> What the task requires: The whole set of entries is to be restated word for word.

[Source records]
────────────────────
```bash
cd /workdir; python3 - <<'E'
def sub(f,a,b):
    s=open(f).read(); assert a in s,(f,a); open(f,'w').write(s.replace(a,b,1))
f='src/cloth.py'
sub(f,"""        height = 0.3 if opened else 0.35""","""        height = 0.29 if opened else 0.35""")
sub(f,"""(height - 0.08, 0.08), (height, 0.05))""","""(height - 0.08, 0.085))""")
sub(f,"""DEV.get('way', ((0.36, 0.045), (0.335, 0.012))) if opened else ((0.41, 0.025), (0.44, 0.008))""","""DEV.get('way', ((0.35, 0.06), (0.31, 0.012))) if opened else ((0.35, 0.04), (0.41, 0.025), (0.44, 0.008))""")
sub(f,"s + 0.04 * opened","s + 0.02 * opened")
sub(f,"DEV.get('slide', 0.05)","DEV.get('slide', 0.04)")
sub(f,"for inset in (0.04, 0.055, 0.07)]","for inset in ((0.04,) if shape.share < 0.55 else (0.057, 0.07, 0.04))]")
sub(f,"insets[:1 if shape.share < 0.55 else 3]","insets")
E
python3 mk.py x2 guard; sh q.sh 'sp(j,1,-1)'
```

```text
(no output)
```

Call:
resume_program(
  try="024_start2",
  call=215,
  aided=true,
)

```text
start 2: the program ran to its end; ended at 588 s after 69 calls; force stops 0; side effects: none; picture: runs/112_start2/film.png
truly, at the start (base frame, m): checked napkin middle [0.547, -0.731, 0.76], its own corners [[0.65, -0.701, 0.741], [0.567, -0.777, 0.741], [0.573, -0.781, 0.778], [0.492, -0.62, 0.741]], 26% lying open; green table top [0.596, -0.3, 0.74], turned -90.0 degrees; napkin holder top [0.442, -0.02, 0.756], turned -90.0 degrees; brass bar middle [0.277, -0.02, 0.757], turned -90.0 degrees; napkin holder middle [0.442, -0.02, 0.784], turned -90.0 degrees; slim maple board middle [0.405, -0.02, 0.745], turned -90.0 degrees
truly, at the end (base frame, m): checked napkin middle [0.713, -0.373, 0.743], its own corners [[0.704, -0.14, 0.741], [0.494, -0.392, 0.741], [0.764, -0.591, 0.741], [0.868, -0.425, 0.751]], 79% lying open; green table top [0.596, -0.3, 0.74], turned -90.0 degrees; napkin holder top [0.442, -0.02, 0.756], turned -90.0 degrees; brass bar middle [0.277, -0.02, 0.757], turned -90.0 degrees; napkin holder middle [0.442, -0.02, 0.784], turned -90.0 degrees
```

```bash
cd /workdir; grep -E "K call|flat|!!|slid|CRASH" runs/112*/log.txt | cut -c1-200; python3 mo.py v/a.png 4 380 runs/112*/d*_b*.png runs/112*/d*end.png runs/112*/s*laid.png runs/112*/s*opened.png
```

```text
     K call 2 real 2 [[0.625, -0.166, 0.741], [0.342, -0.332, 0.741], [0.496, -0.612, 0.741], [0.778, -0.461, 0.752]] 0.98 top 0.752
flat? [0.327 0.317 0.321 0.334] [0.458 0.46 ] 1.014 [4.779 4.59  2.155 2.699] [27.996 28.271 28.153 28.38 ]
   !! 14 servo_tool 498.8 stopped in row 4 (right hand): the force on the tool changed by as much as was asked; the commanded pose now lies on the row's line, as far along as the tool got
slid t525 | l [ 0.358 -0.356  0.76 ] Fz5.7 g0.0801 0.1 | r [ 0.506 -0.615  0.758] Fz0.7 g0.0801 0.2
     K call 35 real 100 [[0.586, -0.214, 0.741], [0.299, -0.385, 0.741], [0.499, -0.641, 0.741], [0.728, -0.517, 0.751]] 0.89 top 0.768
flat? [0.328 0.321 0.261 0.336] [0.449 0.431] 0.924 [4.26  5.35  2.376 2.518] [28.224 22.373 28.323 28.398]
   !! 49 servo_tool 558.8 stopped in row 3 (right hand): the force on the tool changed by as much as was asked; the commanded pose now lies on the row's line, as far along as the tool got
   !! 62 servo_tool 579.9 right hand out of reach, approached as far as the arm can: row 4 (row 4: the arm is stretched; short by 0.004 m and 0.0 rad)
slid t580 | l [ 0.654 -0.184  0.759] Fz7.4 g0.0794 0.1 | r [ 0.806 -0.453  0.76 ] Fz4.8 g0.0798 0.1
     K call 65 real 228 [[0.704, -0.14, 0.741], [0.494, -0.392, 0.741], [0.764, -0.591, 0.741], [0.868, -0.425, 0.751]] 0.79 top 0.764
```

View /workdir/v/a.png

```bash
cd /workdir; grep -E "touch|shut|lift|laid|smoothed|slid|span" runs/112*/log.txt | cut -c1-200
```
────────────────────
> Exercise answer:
```bash
cd /workdir; python3 - <<'E'
def sub(f,a,b):
    s=open(f).read(); assert a in s,(f,a); open(f,'w').write(s.replace(a,b,1))
f='src/cloth.py'
sub(f,"""        height = 0.3 if opened else 0.35""","""        height = 0.29 if opened else 0.35""")
sub(f,"""(height - 0.08, 0.08), (height, 0.05))""","""(height - 0.08, 0.085))""")
sub(f,"""DEV.get('way', ((0.36, 0.045), (0.335, 0.012))) if opened else ((0.41, 0.025), (0.44, 0.008))""","""DEV.get('way', ((0.35, 0.06), (0.31, 0.012))) if opened else ((0.35, 0.04), (0.41, 0.025), (0.44, 0.008))""")
sub(f,"s + 0.04 * opened","s + 0.02 * opened")
sub(f,"DEV.get('slide', 0.05)","DEV.get('slide', 0.04)")
sub(f,"for inset in (0.04, 0.055, 0.07)]","for inset in ((0.04,) if shape.share < 0.55 else (0.057, 0.07, 0.04))]")
sub(f,"insets[:1 if shape.share < 0.55 else 3]","insets")
E
python3 mk.py x2 guard; sh q.sh 'sp(j,1,-1)'
```

```text
(no output)
```

Call:
resume_program(
  try="024_start2",
  call=215,
  aided=true,
)

```text
start 2: the program ran to its end; ended at 588 s after 69 calls; force stops 0; side effects: none; picture: runs/112_start2/film.png
truly, at the start (base frame, m): checked napkin middle [0.547, -0.731, 0.76], its own corners [[0.65, -0.701, 0.741], [0.567, -0.777, 0.741], [0.573, -0.781, 0.778], [0.492, -0.62, 0.741]], 26% lying open; green table top [0.596, -0.3, 0.74], turned -90.0 degrees; napkin holder top [0.442, -0.02, 0.756], turned -90.0 degrees; brass bar middle [0.277, -0.02, 0.757], turned -90.0 degrees; napkin holder middle [0.442, -0.02, 0.784], turned -90.0 degrees; slim maple board middle [0.405, -0.02, 0.745], turned -90.0 degrees
truly, at the end (base frame, m): checked napkin middle [0.713, -0.373, 0.743], its own corners [[0.704, -0.14, 0.741], [0.494, -0.392, 0.741], [0.764, -0.591, 0.741], [0.868, -0.425, 0.751]], 79% lying open; green table top [0.596, -0.3, 0.74], turned -90.0 degrees; napkin holder top [0.442, -0.02, 0.756], turned -90.0 degrees; brass bar middle [0.277, -0.02, 0.757], turned -90.0 degrees; napkin holder middle [0.442, -0.02, 0.784], turned -90.0 degrees
```

```bash
cd /workdir; grep -E "K call|flat|!!|slid|CRASH" runs/112*/log.txt | cut -c1-200; python3 mo.py v/a.png 4 380 runs/112*/d*_b*.png runs/112*/d*end.png runs/112*/s*laid.png runs/112*/s*opened.png
```

```text
     K call 2 real 2 [[0.625, -0.166, 0.741], [0.342, -0.332, 0.741], [0.496, -0.612, 0.741], [0.778, -0.461, 0.752]] 0.98 top 0.752
flat? [0.327 0.317 0.321 0.334] [0.458 0.46 ] 1.014 [4.779 4.59  2.155 2.699] [27.996 28.271 28.153 28.38 ]
   !! 14 servo_tool 498.8 stopped in row 4 (right hand): the force on the tool changed by as much as was asked; the commanded pose now lies on the row's line, as far along as the tool got
slid t525 | l [ 0.358 -0.356  0.76 ] Fz5.7 g0.0801 0.1 | r [ 0.506 -0.615  0.758] Fz0.7 g0.0801 0.2
     K call 35 real 100 [[0.586, -0.214, 0.741], [0.299, -0.385, 0.741], [0.499, -0.641, 0.741], [0.728, -0.517, 0.751]] 0.89 top 0.768
flat? [0.328 0.321 0.261 0.336] [0.449 0.431] 0.924 [4.26  5.35  2.376 2.518] [28.224 22.373 28.323 28.398]
   !! 49 servo_tool 558.8 stopped in row 3 (right hand): the force on the tool changed by as much as was asked; the commanded pose now lies on the row's line, as far along as the tool got
   !! 62 servo_tool 579.9 right hand out of reach, approached as far as the arm can: row 4 (row 4: the arm is stretched; short by 0.004 m and 0.0 rad)
slid t580 | l [ 0.654 -0.184  0.759] Fz7.4 g0.0794 0.1 | r [ 0.806 -0.453  0.76 ] Fz4.8 g0.0798 0.1
     K call 65 real 228 [[0.704, -0.14, 0.741], [0.494, -0.392, 0.741], [0.764, -0.591, 0.741], [0.868, -0.425, 0.751]] 0.79 top 0.764
```

View /workdir/v/a.png

```bash
cd /workdir; grep -E "touch|shut|lift|laid|smoothed|slid|span" runs/112*/log.txt | cut -c1-200
```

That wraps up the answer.